Patriotisme dan rasa cinta kepada tanah air
tetap penting. Hanya pengejawantahannya tentu bukan dengan menenteng-nenteng
bambu runcing seperti zaman revolusi dulu. Patriotisme hari ini berarti
mengerahkan dan memaksimalkan segenap potensi serta kemampuan kita untuk
bekerja dan berkarya dengan sebaik-baiknya demi memajukan pelbagai matra
kehidupan berbangsa serta bernegara.
Salah satu bidang yang sangat membutuhkan
patriotisme dan kepahlawanan adalah olahraga. Membicarakan kepahlawanan
olahraga menjadi relevan bukan semata karena belum ada sosok pahlawan
nasional yang berlatar belakang seorang atlet. Tapi juga karena kepahlawanan
olahraga memungkinkan imajinasi kepahlawanan dan patriotisme menemukan
pengejawantahannya yang konkret.
Olahraga, apalagi dalam pertandingan
kompetitif berskala internasional, merupakan bentuk modern dari perjuangan
fisik dan bersenjata di masa perjuangan dulu. Karakter olahraga kompetitif
yang membagi permainan ke dalam dua kubu, A vs B, kita vs mereka, kami vs
kalian, kawan vs lawan, memungkinkan imajinasi tentang perjuangan fisik
menjadi tampak nyata.
Dalam skala kompetisi antarnegara, patriotisme
menampakkan wujudnya yang jelas karena yang bertanding adalah dua negara yang
berbeda. Tensi bisa sangat tinggi jika yang bertanding mewakili dua negara
yang punya riwayat perseteruan atau antara dua negara yang sedang bersaing
secara geopolitik. Misalnya Amerika vs Rusia, Israel vs Palestina, atau
bahkan misalnya Indonesia vs Malaysia.
Mewakili negara dalam sebuah pertandingan
berskala internasional memang punya bobot berbeda jika dibandingkan dengan
mewakili klub. Kebanggaan bangsa dipertaruhkan. Nama baik bangsa juga diuji.

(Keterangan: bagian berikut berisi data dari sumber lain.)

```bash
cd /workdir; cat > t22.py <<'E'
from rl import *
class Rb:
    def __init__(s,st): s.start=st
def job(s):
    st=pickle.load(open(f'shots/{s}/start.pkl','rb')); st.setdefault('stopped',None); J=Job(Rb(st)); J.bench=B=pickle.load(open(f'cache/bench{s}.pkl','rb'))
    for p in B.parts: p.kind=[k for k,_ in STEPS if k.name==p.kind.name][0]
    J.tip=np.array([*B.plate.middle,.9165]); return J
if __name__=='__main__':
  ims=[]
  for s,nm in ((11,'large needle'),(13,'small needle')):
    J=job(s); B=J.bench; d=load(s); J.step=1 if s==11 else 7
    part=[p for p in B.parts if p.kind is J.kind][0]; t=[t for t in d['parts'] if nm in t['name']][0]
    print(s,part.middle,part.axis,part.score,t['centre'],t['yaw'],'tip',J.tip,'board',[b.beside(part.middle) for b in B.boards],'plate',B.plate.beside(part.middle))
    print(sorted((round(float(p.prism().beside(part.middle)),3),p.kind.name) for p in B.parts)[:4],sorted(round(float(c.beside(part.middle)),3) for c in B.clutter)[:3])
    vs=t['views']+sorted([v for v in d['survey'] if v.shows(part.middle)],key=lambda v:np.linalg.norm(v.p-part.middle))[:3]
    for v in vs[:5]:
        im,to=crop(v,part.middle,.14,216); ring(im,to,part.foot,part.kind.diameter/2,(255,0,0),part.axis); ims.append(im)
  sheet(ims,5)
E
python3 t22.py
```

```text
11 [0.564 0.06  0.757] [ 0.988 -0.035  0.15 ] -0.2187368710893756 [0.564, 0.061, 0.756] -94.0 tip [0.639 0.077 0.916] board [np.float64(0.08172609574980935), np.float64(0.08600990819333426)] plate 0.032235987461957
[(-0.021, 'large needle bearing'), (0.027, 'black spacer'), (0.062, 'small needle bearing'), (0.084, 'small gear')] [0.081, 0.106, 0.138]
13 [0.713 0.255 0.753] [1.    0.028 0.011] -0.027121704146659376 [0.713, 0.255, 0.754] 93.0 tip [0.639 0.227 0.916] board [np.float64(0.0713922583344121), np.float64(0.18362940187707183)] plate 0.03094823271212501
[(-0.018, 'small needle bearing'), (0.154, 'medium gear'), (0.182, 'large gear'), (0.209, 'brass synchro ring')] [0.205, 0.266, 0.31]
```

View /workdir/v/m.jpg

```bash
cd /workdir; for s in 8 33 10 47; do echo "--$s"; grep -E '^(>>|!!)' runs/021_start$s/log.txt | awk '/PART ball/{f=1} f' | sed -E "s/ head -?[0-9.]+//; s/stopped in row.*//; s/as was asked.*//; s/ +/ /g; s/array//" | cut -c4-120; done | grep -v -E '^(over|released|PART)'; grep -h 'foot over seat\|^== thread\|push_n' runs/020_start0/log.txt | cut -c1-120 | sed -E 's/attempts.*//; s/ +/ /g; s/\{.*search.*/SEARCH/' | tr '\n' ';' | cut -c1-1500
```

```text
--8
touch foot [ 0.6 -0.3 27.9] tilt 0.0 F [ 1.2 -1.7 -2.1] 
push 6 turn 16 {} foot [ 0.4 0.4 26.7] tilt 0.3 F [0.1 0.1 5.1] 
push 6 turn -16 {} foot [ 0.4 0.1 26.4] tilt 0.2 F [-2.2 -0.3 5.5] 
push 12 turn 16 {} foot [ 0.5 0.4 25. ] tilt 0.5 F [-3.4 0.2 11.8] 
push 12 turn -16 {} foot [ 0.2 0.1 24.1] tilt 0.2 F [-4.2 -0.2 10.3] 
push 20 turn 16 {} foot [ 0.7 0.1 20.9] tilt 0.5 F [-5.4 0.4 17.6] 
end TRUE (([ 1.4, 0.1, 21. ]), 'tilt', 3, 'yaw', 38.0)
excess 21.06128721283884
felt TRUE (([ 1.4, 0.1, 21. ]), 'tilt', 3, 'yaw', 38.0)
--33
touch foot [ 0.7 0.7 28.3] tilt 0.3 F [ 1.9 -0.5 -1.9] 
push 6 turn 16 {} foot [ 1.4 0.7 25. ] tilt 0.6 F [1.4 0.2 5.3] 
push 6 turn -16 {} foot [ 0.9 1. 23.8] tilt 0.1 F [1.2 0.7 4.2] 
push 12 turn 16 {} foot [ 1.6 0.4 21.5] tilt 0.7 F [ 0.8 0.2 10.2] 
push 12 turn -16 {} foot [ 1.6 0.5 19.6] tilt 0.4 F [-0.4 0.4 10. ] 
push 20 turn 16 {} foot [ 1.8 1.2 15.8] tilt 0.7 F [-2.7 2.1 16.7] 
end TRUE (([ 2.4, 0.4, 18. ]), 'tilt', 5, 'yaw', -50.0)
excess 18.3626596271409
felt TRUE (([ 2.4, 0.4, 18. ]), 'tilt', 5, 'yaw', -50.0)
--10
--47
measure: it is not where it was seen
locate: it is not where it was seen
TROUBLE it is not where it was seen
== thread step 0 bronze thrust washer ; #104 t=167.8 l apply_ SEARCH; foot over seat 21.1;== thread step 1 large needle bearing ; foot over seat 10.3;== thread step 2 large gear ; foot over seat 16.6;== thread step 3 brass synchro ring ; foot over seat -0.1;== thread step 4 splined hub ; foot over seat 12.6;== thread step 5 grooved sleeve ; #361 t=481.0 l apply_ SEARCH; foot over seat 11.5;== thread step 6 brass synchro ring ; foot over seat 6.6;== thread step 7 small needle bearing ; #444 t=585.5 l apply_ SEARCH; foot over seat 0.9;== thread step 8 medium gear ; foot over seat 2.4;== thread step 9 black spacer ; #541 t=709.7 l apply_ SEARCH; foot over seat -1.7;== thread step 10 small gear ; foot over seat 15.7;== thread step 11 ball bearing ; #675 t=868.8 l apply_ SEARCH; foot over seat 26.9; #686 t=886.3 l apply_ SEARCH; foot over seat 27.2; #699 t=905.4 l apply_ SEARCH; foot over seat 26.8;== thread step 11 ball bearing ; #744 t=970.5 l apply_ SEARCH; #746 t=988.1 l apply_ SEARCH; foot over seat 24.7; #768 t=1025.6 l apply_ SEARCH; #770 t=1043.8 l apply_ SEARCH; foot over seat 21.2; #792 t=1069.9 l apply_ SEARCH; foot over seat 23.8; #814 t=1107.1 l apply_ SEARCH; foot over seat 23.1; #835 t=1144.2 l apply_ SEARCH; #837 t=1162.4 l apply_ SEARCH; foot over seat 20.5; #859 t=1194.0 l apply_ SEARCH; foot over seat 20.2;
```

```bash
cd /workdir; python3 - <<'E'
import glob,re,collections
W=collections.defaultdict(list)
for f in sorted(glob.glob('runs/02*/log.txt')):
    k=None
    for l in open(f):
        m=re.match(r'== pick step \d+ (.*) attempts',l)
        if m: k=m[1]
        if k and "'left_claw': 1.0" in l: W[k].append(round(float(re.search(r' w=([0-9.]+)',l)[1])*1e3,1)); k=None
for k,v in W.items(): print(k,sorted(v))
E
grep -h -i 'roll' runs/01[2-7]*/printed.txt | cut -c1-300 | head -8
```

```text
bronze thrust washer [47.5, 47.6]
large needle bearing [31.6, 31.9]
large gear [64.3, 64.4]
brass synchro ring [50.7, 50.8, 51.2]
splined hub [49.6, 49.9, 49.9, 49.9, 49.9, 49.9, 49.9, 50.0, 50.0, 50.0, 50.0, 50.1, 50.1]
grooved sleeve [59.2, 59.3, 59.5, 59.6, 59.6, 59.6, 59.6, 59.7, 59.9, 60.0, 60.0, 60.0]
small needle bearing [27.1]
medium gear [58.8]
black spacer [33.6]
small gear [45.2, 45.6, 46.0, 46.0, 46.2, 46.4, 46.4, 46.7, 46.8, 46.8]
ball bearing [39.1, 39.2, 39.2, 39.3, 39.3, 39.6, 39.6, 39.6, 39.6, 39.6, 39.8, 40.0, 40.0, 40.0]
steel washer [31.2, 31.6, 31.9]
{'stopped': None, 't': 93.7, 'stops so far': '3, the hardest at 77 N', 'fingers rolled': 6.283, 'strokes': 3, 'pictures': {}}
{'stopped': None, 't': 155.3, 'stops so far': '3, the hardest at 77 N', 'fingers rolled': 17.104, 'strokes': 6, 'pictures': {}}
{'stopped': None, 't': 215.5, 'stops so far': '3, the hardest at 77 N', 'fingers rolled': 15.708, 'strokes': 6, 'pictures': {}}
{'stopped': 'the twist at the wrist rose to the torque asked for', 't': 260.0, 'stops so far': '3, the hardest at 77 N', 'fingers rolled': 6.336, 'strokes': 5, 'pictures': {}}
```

Harapan seluruh rakyat tersematkan di pundak
para atlet. Bahkan, dalam level pertandingan yang penting, dukungan rakyat
pun bisa terkumpul dengan sangat masif sehingga energi nasionalisme seperti
menyelimuti seluruh negeri.
Kemenangan dalam pertandingan atau kompetisi
seperti itu bisa sangat membanggakan. Apalagi jika kemenangan disempurnakan
dengan dikereknya Sang Saka Merah Putih dan diiringi kumandang lagu Indonesia
Raya.
Kebanggaan sebagai sebuah bangsa naik seketika. Nama bangsa pun dengan
sendirinya terharumkan oleh prestasi-prestasi berskala internasional.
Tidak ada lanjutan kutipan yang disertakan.